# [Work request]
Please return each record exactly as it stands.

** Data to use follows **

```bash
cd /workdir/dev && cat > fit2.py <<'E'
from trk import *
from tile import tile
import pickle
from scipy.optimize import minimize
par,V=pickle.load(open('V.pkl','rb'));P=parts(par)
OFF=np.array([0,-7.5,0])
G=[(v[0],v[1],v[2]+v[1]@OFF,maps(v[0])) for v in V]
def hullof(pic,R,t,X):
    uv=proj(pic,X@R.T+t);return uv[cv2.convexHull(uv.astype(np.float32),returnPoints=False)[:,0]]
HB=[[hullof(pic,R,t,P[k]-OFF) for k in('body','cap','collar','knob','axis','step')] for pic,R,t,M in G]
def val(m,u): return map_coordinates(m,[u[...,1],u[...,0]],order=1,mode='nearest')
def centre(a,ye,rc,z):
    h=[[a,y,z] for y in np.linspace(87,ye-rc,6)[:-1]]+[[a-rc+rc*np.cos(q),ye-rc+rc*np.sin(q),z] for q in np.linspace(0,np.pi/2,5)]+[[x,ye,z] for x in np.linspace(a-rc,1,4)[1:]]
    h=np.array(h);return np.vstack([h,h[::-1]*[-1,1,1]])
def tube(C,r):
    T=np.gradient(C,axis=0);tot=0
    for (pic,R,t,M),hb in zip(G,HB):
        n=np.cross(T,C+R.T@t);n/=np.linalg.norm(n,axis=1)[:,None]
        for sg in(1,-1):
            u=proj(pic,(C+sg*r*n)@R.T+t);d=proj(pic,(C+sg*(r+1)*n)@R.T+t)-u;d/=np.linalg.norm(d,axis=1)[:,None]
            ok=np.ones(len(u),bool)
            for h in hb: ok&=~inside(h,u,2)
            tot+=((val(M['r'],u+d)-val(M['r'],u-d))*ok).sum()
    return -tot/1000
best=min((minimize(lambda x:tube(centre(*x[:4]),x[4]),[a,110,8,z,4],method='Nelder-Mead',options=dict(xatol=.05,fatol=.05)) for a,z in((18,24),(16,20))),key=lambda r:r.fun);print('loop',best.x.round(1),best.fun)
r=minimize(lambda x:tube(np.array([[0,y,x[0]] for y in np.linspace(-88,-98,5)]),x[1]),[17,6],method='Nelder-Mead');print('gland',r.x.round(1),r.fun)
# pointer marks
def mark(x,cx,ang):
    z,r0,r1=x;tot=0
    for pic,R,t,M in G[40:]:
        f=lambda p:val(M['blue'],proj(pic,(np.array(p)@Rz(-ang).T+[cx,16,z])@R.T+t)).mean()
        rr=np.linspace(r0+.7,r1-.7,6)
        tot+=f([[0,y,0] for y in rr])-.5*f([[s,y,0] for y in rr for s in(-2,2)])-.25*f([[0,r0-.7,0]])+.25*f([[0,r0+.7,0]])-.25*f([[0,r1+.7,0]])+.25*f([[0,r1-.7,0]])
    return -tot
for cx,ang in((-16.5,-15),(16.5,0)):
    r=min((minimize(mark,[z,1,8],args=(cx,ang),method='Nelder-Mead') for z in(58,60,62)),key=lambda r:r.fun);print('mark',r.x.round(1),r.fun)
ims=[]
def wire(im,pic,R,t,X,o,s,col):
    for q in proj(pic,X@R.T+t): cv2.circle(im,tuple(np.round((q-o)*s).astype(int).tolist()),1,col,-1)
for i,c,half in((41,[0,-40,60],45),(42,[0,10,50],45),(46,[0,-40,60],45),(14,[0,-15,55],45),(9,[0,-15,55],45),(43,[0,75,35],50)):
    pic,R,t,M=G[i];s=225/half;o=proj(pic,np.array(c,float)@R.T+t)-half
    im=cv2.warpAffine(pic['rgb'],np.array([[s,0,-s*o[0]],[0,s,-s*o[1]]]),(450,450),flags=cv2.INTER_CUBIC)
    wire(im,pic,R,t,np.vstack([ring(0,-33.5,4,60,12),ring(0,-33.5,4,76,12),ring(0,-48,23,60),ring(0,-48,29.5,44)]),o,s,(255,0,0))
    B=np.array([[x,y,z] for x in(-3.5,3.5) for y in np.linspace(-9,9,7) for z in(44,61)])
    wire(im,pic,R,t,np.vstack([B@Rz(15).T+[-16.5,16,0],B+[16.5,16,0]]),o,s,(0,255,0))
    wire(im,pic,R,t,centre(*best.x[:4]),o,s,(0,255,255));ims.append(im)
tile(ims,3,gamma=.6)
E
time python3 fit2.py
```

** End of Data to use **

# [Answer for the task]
```bash
cd /workdir/dev && cat > fit2.py <<'E'
from trk import *
from tile import tile
import pickle
from scipy.optimize import minimize
par,V=pickle.load(open('V.pkl','rb'));P=parts(par)
OFF=np.array([0,-7.5,0])
G=[(v[0],v[1],v[2]+v[1]@OFF,maps(v[0])) for v in V]
def hullof(pic,R,t,X):
    uv=proj(pic,X@R.T+t);return uv[cv2.convexHull(uv.astype(np.float32),returnPoints=False)[:,0]]
HB=[[hullof(pic,R,t,P[k]-OFF) for k in('body','cap','collar','knob','axis','step')] for pic,R,t,M in G]
def val(m,u): return map_coordinates(m,[u[...,1],u[...,0]],order=1,mode='nearest')
def centre(a,ye,rc,z):
    h=[[a,y,z] for y in np.linspace(87,ye-rc,6)[:-1]]+[[a-rc+rc*np.cos(q),ye-rc+rc*np.sin(q),z] for q in np.linspace(0,np.pi/2,5)]+[[x,ye,z] for x in np.linspace(a-rc,1,4)[1:]]
    h=np.array(h);return np.vstack([h,h[::-1]*[-1,1,1]])
def tube(C,r):
    T=np.gradient(C,axis=0);tot=0
    for (pic,R,t,M),hb in zip(G,HB):
        n=np.cross(T,C+R.T@t);n/=np.linalg.norm(n,axis=1)[:,None]
        for sg in(1,-1):
            u=proj(pic,(C+sg*r*n)@R.T+t);d=proj(pic,(C+sg*(r+1)*n)@R.T+t)-u;d/=np.linalg.norm(d,axis=1)[:,None]
            ok=np.ones(len(u),bool)
            for h in hb: ok&=~inside(h,u,2)
            tot+=((val(M['r'],u+d)-val(M['r'],u-d))*ok).sum()
    return -tot/1000
best=min((minimize(lambda x:tube(centre(*x[:4]),x[4]),[a,110,8,z,4],method='Nelder-Mead',options=dict(xatol=.05,fatol=.05)) for a,z in((18,24),(16,20))),key=lambda r:r.fun);print('loop',best.x.round(1),best.fun)
r=minimize(lambda x:tube(np.array([[0,y,x[0]] for y in np.linspace(-88,-98,5)]),x[1]),[17,6],method='Nelder-Mead');print('gland',r.x.round(1),r.fun)
# pointer marks
def mark(x,cx,ang):
    z,r0,r1=x;tot=0
    for pic,R,t,M in G[40:]:
        f=lambda p:val(M['blue'],proj(pic,(np.array(p)@Rz(-ang).T+[cx,16,z])@R.T+t)).mean()
        rr=np.linspace(r0+.7,r1-.7,6)
        tot+=f([[0,y,0] for y in rr])-.5*f([[s,y,0] for y in rr for s in(-2,2)])-.25*f([[0,r0-.7,0]])+.25*f([[0,r0+.7,0]])-.25*f([[0,r1+.7,0]])+.25*f([[0,r1-.7,0]])
    return -tot
for cx,ang in((-16.5,-15),(16.5,0)):
    r=min((minimize(mark,[z,1,8],args=(cx,ang),method='Nelder-Mead') for z in(58,60,62)),key=lambda r:r.fun);print('mark',r.x.round(1),r.fun)
ims=[]
def wire(im,pic,R,t,X,o,s,col):
    for q in proj(pic,X@R.T+t): cv2.circle(im,tuple(np.round((q-o)*s).astype(int).tolist()),1,col,-1)
for i,c,half in((41,[0,-40,60],45),(42,[0,10,50],45),(46,[0,-40,60],45),(14,[0,-15,55],45),(9,[0,-15,55],45),(43,[0,75,35],50)):
    pic,R,t,M=G[i];s=225/half;o=proj(pic,np.array(c,float)@R.T+t)-half
    im=cv2.warpAffine(pic['rgb'],np.array([[s,0,-s*o[0]],[0,s,-s*o[1]]]),(450,450),flags=cv2.INTER_CUBIC)
    wire(im,pic,R,t,np.vstack([ring(0,-33.5,4,60,12),ring(0,-33.5,4,76,12),ring(0,-48,23,60),ring(0,-48,29.5,44)]),o,s,(255,0,0))
    B=np.array([[x,y,z] for x in(-3.5,3.5) for y in np.linspace(-9,9,7) for z in(44,61)])
    wire(im,pic,R,t,np.vstack([B@Rz(15).T+[-16.5,16,0],B+[16.5,16,0]]),o,s,(0,255,0))
    wire(im,pic,R,t,centre(*best.x[:4]),o,s,(0,255,255));ims.append(im)
tile(ims,3,gamma=.6)
E
time python3 fit2.py
```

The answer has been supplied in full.